Monday, May 24, 2010

The Simpletones- I Have a Date (Re-Force Records, 2002)

Nearly as unconscionable as Maxim leaving Christina Hendricks (who should have been #1 with the other 99 spots left vacant) off of its 2010 Hot 100 was the OC Weekly’s list of the 129 greatest Orange County bands of all-time completely omitting The Simpletones. Come on, man! Major points to y’all for putting the Adolescents in the top spot, but where’s the love for the Simpletones? I like the Stitches as much as the next guy, but isn’t #23 a little high (Smogtown would have been a far better contemporary choice)? And why are Lit and The Offspring on there? Did they think they were making a worst-of list?

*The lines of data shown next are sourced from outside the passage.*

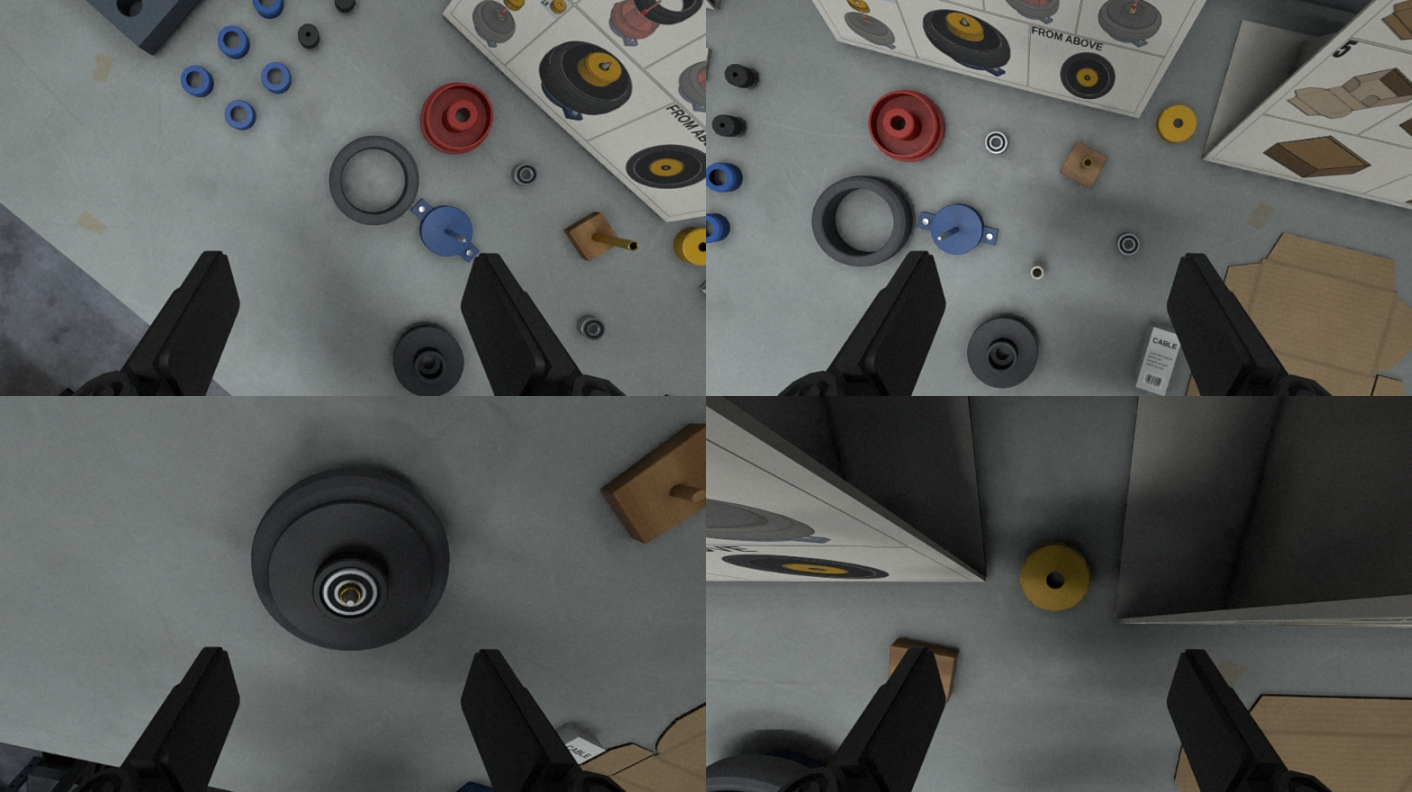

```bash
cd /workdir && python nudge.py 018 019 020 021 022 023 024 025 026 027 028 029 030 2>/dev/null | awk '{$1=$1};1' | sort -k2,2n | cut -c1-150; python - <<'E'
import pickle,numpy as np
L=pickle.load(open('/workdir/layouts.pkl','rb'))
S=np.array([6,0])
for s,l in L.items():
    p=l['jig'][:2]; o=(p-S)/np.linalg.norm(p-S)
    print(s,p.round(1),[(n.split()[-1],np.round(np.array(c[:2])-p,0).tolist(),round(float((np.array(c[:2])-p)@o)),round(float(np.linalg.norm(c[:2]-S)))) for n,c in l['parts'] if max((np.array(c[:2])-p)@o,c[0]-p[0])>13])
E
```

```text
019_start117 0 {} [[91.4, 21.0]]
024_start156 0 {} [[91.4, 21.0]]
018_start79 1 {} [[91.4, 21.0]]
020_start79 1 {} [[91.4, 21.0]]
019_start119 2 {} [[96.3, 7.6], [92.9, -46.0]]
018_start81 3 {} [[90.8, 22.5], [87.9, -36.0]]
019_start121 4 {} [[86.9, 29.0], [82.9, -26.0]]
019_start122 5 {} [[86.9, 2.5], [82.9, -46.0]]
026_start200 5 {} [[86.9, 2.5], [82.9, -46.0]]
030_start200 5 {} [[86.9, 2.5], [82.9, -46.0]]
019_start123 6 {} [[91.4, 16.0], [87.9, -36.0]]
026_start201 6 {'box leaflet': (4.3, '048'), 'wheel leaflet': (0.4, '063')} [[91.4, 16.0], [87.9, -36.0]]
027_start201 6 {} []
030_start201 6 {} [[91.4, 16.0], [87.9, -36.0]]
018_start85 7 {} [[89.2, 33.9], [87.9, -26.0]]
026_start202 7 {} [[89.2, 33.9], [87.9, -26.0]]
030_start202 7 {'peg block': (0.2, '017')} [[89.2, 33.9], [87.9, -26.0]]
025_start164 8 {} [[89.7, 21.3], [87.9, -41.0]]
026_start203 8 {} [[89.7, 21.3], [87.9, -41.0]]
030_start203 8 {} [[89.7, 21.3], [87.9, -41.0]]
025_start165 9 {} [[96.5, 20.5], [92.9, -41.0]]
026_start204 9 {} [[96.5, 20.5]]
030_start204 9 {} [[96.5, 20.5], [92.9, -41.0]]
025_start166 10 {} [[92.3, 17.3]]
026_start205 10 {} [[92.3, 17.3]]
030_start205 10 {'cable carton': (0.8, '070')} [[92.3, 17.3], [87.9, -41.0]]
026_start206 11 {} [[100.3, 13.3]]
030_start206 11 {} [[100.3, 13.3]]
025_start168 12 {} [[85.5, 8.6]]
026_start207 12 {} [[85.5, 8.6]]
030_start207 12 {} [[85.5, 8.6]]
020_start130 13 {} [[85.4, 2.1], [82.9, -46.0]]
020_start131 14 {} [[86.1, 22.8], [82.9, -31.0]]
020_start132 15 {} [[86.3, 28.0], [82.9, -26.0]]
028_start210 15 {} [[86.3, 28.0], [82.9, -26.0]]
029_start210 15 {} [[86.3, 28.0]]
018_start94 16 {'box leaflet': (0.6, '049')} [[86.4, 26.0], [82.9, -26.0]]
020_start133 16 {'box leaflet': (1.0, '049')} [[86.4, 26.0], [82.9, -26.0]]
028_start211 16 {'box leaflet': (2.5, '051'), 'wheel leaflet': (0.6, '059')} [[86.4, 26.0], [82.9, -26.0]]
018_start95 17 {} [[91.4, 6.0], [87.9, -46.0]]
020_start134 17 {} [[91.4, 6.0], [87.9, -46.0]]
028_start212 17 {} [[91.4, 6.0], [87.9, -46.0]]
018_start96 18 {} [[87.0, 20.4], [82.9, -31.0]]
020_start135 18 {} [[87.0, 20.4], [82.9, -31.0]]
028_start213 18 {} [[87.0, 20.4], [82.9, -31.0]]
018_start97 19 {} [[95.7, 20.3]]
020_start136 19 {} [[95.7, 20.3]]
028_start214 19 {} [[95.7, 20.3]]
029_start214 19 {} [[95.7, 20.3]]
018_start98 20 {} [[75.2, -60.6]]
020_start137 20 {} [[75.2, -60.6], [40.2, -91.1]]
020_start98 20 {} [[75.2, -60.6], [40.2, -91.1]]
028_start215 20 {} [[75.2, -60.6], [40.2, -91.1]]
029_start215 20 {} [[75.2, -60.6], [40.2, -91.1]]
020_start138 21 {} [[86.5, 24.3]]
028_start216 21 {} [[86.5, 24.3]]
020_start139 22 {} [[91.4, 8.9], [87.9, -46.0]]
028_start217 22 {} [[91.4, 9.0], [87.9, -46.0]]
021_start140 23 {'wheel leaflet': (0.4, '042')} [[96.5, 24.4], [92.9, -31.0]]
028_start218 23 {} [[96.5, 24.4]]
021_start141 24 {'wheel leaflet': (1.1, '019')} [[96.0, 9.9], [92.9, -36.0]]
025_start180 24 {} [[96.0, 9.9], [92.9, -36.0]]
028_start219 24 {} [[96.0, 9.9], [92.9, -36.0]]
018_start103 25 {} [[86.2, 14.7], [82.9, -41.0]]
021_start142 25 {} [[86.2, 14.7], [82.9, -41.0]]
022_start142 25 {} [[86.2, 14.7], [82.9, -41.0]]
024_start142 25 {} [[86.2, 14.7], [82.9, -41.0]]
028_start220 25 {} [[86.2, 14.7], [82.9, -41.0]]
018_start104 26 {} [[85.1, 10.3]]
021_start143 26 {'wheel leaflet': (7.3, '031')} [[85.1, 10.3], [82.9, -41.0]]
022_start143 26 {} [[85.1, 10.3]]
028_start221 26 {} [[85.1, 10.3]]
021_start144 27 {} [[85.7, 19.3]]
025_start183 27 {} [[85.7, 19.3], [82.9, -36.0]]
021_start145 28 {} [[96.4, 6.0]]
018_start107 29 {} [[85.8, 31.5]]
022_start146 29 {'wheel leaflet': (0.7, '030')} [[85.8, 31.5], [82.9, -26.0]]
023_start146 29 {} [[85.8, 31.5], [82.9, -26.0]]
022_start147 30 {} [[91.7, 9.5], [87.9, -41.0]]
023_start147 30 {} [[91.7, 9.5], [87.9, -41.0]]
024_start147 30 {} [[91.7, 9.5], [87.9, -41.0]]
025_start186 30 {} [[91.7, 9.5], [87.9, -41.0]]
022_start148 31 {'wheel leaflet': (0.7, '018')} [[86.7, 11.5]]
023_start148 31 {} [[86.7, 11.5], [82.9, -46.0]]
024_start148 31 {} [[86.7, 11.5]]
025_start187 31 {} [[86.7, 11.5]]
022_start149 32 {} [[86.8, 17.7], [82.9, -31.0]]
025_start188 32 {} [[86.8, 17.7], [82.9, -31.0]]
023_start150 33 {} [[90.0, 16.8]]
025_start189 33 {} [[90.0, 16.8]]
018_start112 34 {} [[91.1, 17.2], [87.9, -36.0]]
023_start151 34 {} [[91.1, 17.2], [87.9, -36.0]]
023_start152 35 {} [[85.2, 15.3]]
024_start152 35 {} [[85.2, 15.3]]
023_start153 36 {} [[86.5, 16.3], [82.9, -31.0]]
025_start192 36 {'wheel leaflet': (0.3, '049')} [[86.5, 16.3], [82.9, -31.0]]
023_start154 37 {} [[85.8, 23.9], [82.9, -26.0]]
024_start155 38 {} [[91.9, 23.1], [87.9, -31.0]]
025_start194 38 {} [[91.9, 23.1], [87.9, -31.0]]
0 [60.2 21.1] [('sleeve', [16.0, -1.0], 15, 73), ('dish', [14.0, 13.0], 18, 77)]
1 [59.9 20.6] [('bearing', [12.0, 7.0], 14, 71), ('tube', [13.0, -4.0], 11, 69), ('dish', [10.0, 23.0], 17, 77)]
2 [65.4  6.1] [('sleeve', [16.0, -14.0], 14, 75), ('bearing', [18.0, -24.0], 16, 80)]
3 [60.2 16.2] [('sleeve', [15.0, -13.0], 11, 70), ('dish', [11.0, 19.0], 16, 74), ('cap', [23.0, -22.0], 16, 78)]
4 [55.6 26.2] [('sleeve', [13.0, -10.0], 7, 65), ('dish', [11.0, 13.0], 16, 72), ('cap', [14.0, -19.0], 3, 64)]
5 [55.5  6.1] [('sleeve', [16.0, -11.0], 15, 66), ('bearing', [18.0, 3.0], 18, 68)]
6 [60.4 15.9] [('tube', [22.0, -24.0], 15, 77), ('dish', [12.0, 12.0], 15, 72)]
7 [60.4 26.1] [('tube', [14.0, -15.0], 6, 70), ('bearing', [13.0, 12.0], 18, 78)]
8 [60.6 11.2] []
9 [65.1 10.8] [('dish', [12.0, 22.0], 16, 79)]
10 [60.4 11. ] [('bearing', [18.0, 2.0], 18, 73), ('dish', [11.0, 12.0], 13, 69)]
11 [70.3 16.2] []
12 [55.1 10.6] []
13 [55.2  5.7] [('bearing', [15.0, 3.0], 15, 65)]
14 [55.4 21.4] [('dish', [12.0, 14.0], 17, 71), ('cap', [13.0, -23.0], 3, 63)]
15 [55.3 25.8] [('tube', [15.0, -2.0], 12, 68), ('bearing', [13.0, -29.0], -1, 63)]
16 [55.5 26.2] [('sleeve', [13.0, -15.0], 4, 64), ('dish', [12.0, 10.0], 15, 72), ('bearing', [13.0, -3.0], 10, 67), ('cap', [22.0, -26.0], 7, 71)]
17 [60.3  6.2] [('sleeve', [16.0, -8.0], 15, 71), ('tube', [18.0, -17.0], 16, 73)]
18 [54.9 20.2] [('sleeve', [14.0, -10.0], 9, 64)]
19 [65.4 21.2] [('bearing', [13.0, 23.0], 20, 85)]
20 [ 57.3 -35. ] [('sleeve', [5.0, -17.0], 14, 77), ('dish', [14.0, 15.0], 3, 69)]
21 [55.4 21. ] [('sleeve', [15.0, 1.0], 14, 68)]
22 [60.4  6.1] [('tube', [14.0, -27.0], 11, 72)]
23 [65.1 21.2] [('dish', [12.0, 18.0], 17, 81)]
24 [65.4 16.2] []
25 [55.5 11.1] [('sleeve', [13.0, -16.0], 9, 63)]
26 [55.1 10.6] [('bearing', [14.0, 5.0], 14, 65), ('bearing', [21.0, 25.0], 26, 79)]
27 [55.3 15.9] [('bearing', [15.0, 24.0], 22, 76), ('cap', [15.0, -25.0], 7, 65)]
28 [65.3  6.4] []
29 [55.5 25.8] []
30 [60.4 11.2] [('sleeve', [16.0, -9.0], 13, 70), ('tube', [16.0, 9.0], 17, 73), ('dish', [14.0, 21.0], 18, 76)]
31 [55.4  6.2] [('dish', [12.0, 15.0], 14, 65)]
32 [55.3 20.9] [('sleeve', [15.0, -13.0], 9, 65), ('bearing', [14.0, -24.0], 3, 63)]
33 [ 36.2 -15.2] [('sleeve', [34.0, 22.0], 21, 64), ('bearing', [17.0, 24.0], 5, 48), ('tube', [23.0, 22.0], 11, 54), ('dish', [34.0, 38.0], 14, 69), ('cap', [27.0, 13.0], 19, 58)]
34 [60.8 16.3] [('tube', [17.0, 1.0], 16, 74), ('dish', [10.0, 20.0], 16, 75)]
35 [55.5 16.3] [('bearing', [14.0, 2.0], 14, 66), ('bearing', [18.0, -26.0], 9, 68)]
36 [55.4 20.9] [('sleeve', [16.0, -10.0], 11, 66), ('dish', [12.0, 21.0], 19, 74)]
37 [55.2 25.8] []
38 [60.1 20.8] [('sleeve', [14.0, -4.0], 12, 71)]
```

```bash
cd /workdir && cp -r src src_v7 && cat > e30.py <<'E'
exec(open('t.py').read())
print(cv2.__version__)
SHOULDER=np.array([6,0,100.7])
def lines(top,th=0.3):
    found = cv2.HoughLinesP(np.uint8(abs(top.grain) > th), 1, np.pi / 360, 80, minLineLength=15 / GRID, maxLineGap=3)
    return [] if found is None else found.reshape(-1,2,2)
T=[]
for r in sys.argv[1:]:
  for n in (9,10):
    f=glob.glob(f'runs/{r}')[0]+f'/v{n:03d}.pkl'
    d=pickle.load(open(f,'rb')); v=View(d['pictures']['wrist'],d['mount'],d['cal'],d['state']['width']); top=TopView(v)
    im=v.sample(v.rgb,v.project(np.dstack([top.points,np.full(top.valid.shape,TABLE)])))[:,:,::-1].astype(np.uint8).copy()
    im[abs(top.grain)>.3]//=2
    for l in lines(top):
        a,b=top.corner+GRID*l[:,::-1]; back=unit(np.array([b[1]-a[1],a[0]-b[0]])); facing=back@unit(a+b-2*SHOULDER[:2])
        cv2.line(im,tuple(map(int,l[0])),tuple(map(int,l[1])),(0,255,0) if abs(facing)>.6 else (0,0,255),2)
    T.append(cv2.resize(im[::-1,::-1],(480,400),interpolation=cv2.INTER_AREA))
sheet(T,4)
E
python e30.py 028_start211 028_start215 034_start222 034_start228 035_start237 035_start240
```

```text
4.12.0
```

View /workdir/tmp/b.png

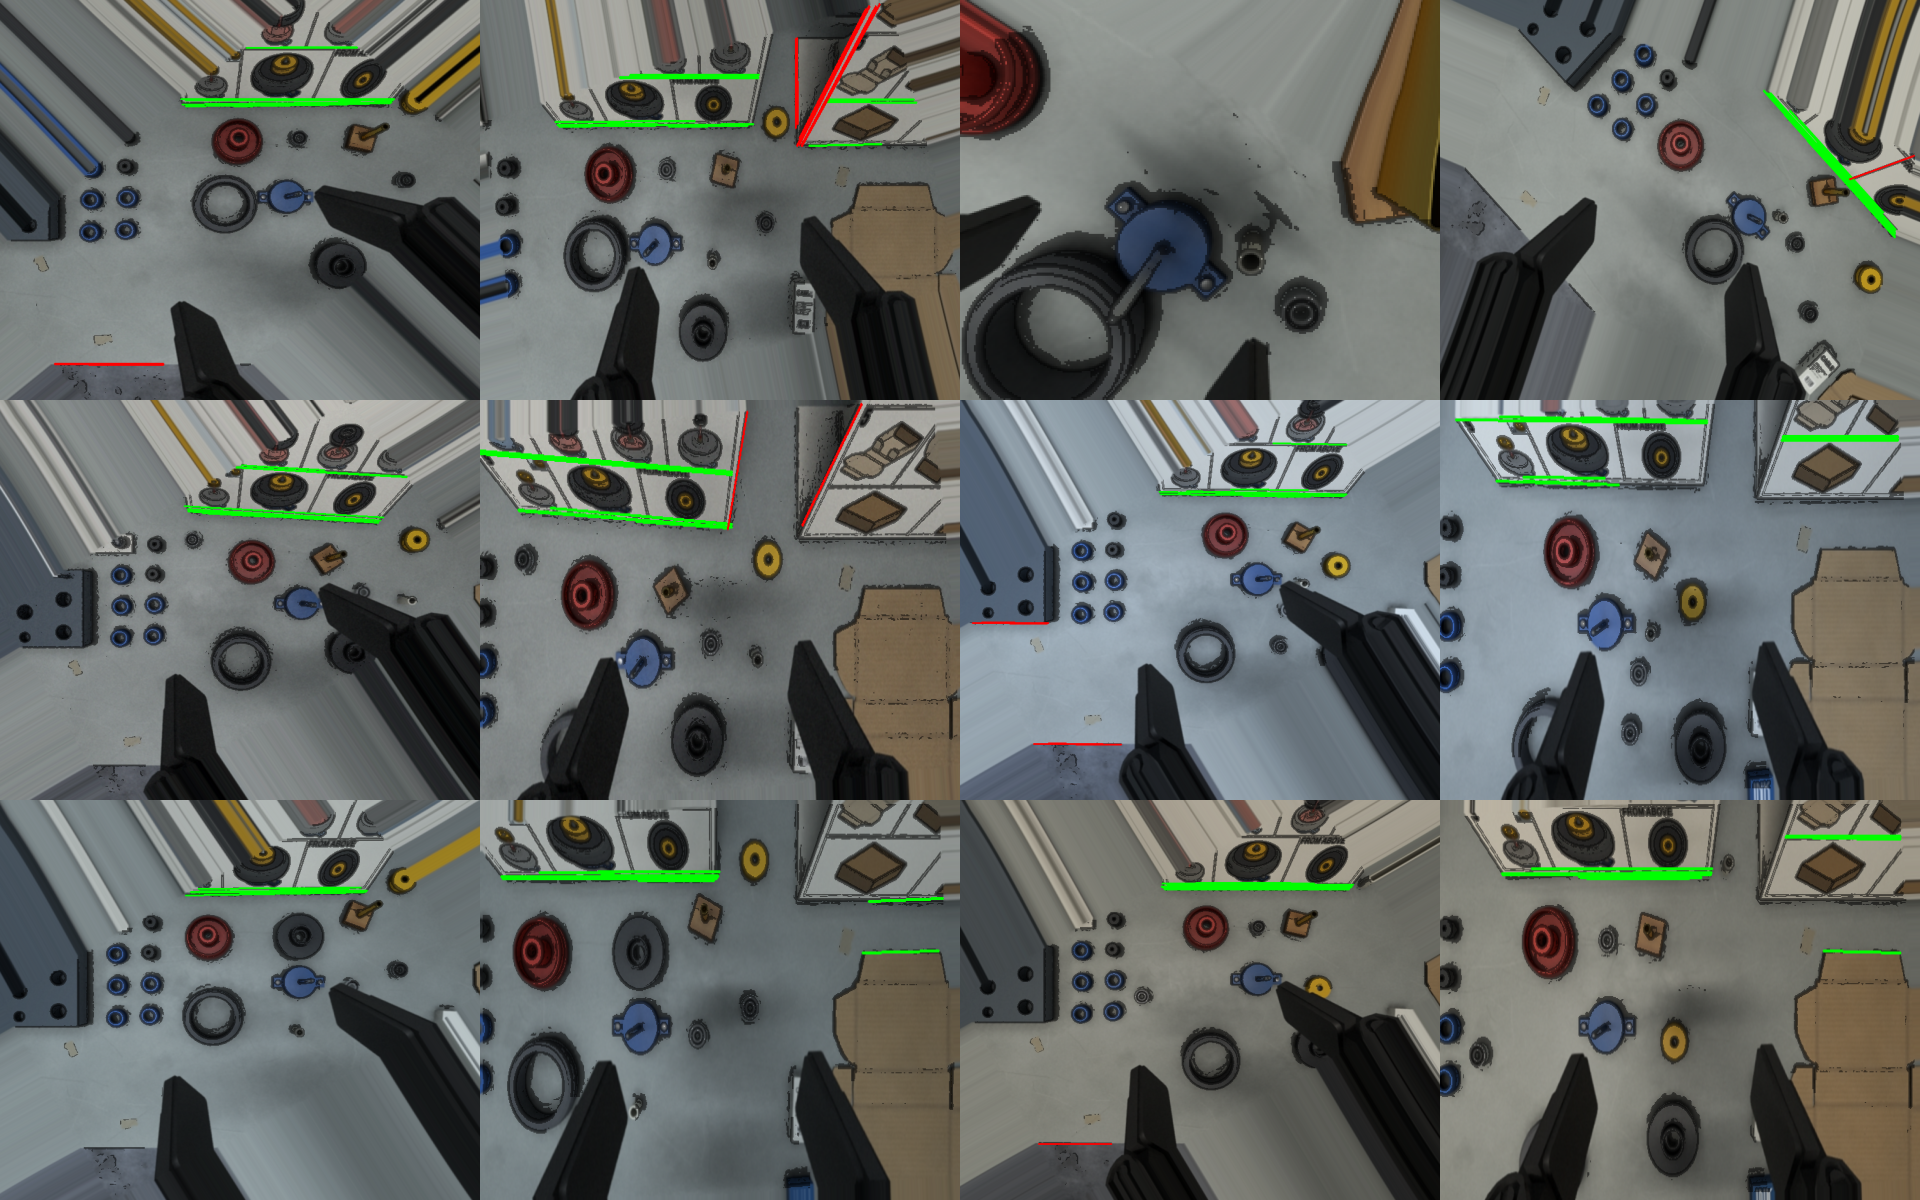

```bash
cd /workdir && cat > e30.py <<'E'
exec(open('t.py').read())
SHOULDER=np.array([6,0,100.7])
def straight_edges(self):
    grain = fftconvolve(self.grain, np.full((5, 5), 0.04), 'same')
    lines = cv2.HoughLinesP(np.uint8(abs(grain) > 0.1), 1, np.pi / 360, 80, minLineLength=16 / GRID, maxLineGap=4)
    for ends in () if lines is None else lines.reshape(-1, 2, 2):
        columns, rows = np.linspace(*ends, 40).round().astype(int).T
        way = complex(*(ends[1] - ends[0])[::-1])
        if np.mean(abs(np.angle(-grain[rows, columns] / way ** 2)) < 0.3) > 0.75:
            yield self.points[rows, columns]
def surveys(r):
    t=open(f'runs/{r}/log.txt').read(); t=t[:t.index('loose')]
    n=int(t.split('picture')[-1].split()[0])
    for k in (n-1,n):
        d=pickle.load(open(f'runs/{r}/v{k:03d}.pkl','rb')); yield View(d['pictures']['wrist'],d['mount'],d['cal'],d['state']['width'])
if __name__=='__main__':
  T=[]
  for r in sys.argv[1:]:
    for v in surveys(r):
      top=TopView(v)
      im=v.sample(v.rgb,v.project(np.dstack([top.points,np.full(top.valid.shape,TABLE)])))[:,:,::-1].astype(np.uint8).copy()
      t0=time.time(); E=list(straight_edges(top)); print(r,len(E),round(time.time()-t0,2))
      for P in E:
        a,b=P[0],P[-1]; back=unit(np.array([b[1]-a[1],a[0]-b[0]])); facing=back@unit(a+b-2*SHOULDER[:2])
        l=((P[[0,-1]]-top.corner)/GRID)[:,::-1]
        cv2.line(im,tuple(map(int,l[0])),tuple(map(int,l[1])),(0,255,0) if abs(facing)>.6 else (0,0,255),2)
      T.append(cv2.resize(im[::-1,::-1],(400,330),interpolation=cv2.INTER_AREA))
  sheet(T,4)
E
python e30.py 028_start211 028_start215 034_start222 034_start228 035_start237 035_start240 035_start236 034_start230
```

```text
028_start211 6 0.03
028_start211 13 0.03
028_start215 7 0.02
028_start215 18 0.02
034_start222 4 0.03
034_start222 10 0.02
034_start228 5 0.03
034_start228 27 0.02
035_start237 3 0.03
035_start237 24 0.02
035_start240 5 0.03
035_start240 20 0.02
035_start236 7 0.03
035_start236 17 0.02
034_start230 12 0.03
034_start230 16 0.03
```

If you start naming all the most underrated and overlooked bands of first wave punk, you turn to California and the list starts to fill up fast. While not as good as The Gears, or as important as The Dils, or as influential as The Crowd, The Simpletones may have been more underrated than all of the above. And considering that they were kind of a precursor to what would be later termed “pop-punk”, albeit with an authentic early punk edge, the Simpletones merit a special place in history. It’s absolutely shocking, then, that their music has not been kept in print. Immortalized on Poshboy’s 1979 Beach Blvd compilation, the Simpletones are loved by punk record collectors but completely unknown to the more casual fan.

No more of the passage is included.